Komoditi tanaman kayu dan
kapulaga memberikan hasil lebih besar jika dibandingkan dengan komoditi tanaman
kayu dengan kopi tetapi secara umum masyarakat ada kecenderungan lebih banyak
memilih pola tanaman kayu dan kopi karena faktor kegiatan pemeliharaan yang
mudah dilaksanakan, kepastian pasar dan aspek nilai konservasi terhadap
penyerapan air.
IV. Kesimpulan
Hutan rakyat di Desa Sukorejo Kecamatan Mojotengah
Kab. Wonosobo merupakan hutan rakyat swadaya yang telah dibudidayakan sejak
lama. Pengetahuan dan pengalaman budidaya hutan rakyat yang sudah berjalan
cukup lama memberikan dampak terhadap pola budidaya hutan rakyat yaitu
munculnya keragaman jenis tanaman pengisi terhadap tanaman pokok yang
didominasi oleh albasia. Variasi tanaman pengisi itu dapat dikelompokan menjadi
4 pola yaitu; 1). Pola tanaman kayu, kapulaga, 2) tanaman kayu kopi, 3) tanaman
kayu singkong dan 4) tanaman kayu, kopi dan kapulaga.

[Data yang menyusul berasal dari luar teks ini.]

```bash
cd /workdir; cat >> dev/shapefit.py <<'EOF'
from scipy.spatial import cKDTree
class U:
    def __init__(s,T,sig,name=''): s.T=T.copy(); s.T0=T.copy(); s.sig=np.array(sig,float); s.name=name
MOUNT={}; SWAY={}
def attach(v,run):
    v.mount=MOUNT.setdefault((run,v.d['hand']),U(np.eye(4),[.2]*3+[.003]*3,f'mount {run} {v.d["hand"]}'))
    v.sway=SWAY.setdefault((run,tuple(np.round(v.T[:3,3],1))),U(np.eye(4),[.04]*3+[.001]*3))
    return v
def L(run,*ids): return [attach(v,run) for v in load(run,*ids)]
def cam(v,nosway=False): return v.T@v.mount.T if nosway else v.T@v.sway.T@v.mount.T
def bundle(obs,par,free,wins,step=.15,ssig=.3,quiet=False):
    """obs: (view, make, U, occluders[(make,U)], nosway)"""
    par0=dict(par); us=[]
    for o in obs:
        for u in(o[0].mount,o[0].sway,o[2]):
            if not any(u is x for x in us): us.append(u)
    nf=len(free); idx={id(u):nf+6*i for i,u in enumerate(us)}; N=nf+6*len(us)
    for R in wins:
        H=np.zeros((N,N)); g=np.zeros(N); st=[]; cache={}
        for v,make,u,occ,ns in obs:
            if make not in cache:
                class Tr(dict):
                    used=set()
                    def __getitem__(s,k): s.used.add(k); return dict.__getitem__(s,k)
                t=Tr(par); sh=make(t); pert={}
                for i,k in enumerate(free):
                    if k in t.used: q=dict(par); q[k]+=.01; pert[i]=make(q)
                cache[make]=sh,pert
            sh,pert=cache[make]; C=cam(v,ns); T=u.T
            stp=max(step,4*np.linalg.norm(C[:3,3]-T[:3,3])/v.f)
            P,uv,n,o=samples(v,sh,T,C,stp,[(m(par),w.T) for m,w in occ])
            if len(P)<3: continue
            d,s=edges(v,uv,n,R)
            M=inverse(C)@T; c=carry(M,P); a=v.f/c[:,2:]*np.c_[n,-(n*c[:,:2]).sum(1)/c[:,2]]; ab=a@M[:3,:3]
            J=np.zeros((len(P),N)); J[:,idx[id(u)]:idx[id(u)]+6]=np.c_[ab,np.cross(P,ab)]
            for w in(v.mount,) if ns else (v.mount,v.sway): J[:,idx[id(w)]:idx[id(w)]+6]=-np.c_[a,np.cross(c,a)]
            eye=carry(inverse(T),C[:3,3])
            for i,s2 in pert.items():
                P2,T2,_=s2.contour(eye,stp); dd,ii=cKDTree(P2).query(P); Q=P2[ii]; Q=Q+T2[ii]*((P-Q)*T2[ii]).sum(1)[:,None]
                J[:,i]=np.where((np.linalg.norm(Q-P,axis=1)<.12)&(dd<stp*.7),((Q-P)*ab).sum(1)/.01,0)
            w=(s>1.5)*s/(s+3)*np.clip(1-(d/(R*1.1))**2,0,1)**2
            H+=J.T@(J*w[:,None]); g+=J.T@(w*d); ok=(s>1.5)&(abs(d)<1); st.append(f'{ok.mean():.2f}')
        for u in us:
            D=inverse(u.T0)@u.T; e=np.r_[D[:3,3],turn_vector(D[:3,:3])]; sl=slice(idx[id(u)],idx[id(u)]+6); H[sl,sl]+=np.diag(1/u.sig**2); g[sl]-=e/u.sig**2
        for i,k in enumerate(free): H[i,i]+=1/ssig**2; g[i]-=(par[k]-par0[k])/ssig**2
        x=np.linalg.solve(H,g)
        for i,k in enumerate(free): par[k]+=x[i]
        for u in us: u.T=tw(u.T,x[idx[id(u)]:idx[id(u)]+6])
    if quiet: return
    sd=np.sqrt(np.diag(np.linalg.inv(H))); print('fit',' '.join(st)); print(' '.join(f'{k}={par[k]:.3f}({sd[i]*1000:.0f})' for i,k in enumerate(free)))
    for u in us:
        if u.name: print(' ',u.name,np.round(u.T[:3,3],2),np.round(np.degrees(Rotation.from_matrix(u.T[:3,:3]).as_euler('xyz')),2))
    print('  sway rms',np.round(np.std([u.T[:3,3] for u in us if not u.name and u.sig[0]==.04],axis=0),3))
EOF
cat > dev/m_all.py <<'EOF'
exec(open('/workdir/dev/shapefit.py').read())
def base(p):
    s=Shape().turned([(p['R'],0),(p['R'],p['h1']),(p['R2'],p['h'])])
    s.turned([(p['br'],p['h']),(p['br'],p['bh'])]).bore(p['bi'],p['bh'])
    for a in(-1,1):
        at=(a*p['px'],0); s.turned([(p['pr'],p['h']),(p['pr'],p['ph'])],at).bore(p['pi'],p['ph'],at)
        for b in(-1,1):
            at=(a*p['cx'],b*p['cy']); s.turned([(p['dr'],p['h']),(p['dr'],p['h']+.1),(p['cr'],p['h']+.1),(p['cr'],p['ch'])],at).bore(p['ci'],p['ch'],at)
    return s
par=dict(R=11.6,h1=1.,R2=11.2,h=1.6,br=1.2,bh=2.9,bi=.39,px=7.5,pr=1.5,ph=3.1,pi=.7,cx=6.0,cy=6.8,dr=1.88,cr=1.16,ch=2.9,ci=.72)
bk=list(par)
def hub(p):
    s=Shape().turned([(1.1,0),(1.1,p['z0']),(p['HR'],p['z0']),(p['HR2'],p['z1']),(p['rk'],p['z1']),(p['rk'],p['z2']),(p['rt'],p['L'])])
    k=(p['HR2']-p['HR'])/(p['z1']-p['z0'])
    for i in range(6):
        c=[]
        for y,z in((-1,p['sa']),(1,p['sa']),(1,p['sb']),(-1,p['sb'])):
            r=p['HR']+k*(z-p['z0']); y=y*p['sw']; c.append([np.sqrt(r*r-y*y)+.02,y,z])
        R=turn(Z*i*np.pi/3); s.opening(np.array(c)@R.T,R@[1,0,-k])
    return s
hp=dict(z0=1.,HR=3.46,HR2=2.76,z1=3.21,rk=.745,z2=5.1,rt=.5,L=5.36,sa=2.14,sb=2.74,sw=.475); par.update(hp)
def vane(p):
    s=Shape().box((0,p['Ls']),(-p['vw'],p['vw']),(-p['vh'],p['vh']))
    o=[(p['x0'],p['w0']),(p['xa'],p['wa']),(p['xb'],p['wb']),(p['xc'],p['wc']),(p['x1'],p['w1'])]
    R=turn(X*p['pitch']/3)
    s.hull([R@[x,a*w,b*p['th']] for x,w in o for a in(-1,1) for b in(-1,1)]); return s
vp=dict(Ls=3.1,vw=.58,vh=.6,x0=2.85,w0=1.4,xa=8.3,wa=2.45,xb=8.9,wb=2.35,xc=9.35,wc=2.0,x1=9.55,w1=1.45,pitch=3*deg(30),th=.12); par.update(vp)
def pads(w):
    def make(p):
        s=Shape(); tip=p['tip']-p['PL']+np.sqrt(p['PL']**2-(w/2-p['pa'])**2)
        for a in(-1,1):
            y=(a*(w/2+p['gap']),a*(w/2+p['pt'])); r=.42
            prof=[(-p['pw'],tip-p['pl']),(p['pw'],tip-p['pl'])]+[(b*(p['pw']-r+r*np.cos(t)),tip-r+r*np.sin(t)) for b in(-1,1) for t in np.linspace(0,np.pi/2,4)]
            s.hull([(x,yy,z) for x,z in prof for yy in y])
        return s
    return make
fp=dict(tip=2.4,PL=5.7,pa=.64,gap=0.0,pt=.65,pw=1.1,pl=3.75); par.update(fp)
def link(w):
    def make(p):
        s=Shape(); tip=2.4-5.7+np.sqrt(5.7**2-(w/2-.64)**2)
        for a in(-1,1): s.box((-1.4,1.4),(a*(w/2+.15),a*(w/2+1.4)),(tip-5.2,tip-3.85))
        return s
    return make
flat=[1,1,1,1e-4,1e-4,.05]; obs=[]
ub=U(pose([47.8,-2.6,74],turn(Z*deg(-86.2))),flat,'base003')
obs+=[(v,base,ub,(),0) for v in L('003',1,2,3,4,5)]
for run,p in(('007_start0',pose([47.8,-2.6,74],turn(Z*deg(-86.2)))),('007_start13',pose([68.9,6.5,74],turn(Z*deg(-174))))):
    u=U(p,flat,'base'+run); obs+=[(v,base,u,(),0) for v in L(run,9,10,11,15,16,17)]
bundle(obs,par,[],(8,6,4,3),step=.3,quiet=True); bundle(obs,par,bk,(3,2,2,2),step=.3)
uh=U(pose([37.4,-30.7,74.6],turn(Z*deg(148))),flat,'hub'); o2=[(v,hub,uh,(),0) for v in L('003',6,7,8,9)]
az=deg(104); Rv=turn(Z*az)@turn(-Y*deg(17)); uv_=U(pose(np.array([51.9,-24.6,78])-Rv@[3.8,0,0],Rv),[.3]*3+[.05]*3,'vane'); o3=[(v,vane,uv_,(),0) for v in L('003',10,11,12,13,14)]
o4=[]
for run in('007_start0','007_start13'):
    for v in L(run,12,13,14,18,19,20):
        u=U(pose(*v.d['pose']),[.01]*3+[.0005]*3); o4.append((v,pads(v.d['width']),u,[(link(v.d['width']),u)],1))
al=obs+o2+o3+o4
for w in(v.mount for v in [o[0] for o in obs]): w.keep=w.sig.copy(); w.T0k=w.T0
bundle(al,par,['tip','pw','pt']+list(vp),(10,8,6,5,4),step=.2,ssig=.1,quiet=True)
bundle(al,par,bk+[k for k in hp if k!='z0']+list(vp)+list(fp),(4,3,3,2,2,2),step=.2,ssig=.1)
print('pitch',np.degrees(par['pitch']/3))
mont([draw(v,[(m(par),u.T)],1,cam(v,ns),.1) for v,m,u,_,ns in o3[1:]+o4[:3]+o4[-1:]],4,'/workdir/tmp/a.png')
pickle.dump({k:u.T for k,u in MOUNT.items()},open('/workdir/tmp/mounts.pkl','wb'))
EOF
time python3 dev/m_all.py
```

Dari 4 pola itu kontribusi terbesar terhadap
pendapatan petani diperoleh dari pola tanaman kayu, kopi dan kapulaga sebesar
Rp. 7.924.440,-/ha/th dan terendah dari pola tanaman kayu singkong yang
memberikan hasil sebesar Rp. 4.524.440,-/ha/th.